Background: Mining frequent co-expression networks enables the discovery of interesting network motifs that elucidate important interactions among genes. Such interaction subnetworks have been shown to enhance the discovery of biological modules and subnetwork signatures for gene expression and disease classification.
Results: We propose a reverse search algorithm for mining frequent and maximal subgraphs over a collection of graphs. We develop an approach for enumerating connected edge-induced subgraphs of an undirected graph by using a reverse-search algorithm, and then use this enumeration strategy for mining all maximal frequent subgraphs. To overcome the computationally prohibitive task of enumerating all frequent subgraphs while mining for maximal subgraphs, the proposed algorithm employs several pruning strategies, which substantially improve its overall runtime performance. Experimental results show that on large gene coexpression networks, the proposed algorithm efficiently mines biologically relevant maximal frequent subgraphs.

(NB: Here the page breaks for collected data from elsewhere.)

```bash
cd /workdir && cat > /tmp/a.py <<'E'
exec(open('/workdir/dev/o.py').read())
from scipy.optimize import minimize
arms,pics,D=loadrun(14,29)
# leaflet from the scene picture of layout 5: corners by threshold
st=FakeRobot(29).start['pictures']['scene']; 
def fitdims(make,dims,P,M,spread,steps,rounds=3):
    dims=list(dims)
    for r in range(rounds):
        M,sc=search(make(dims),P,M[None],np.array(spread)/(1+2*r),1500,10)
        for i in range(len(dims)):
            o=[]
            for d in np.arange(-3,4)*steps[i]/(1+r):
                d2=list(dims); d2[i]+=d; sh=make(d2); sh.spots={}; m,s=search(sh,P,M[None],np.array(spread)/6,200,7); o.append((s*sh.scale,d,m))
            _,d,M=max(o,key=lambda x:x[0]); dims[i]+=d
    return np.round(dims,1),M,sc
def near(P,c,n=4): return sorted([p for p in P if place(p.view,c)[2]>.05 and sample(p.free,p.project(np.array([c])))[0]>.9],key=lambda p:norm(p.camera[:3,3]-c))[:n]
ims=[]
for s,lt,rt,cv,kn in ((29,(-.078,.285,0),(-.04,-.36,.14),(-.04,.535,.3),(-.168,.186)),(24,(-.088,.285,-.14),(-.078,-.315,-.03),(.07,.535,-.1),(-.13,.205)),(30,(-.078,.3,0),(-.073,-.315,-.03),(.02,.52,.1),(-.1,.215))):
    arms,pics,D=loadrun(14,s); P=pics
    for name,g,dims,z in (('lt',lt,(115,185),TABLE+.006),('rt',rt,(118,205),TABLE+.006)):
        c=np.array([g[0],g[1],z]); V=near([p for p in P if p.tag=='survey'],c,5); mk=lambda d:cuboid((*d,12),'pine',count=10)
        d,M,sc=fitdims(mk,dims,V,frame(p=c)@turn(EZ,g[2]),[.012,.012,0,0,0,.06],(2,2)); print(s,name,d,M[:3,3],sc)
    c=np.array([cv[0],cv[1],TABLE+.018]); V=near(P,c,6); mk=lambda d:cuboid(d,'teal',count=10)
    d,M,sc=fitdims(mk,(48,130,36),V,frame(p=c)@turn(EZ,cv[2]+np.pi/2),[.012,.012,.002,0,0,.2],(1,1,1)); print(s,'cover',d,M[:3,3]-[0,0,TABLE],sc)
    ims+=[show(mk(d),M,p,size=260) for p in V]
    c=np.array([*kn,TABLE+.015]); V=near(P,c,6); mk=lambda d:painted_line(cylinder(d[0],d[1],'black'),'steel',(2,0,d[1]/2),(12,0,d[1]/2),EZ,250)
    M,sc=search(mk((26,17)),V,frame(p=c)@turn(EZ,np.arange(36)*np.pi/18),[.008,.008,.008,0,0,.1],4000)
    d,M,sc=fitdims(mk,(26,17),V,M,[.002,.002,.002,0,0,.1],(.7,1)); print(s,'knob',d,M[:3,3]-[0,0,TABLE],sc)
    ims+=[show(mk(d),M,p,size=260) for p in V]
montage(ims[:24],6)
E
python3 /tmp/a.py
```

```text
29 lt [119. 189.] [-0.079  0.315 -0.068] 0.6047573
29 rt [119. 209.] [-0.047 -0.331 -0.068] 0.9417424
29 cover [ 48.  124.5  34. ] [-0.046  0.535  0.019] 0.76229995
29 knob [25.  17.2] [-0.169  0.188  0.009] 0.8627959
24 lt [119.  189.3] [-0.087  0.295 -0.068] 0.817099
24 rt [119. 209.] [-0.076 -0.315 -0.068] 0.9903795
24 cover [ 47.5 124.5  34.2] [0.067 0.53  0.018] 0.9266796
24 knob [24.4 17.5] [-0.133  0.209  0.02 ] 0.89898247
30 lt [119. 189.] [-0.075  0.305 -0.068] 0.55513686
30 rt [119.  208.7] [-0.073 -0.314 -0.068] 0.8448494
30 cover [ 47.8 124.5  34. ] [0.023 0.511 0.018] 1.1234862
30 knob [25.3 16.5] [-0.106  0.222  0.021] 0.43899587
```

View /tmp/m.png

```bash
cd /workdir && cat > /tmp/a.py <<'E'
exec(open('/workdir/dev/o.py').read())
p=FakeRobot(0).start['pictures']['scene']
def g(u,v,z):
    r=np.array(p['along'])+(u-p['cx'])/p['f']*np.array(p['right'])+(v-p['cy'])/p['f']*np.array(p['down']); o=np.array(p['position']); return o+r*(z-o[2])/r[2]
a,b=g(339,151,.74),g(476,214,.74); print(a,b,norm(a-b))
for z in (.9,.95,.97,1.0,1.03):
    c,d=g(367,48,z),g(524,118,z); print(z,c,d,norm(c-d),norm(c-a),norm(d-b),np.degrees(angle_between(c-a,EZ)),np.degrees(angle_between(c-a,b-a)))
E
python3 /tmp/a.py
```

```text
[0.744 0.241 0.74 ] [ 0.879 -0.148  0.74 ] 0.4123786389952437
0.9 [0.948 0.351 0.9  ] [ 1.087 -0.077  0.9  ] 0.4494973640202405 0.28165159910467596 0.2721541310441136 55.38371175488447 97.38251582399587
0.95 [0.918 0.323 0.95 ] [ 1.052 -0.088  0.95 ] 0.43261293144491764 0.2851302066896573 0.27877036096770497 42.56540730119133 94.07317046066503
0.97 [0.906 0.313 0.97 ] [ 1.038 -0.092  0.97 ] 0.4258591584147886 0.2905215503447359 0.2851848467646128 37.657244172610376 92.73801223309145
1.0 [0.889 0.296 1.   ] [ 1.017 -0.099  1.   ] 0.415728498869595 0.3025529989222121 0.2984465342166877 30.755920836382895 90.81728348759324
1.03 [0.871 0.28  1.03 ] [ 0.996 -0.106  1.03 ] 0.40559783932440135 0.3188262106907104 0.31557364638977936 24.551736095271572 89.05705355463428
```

Conclusion: Extracting recurrent gene coexpression subnetworks from multiple gene expression experiments enables the discovery of functional modules and subnetwork biomarkers. We have proposed a reverse search algorithm for mining maximal frequent subnetworks. Enrichment analysis of the extracted maximal frequent subnetworks reveals that subnetworks that are more frequent are more likely to be enriched with biological ontologies.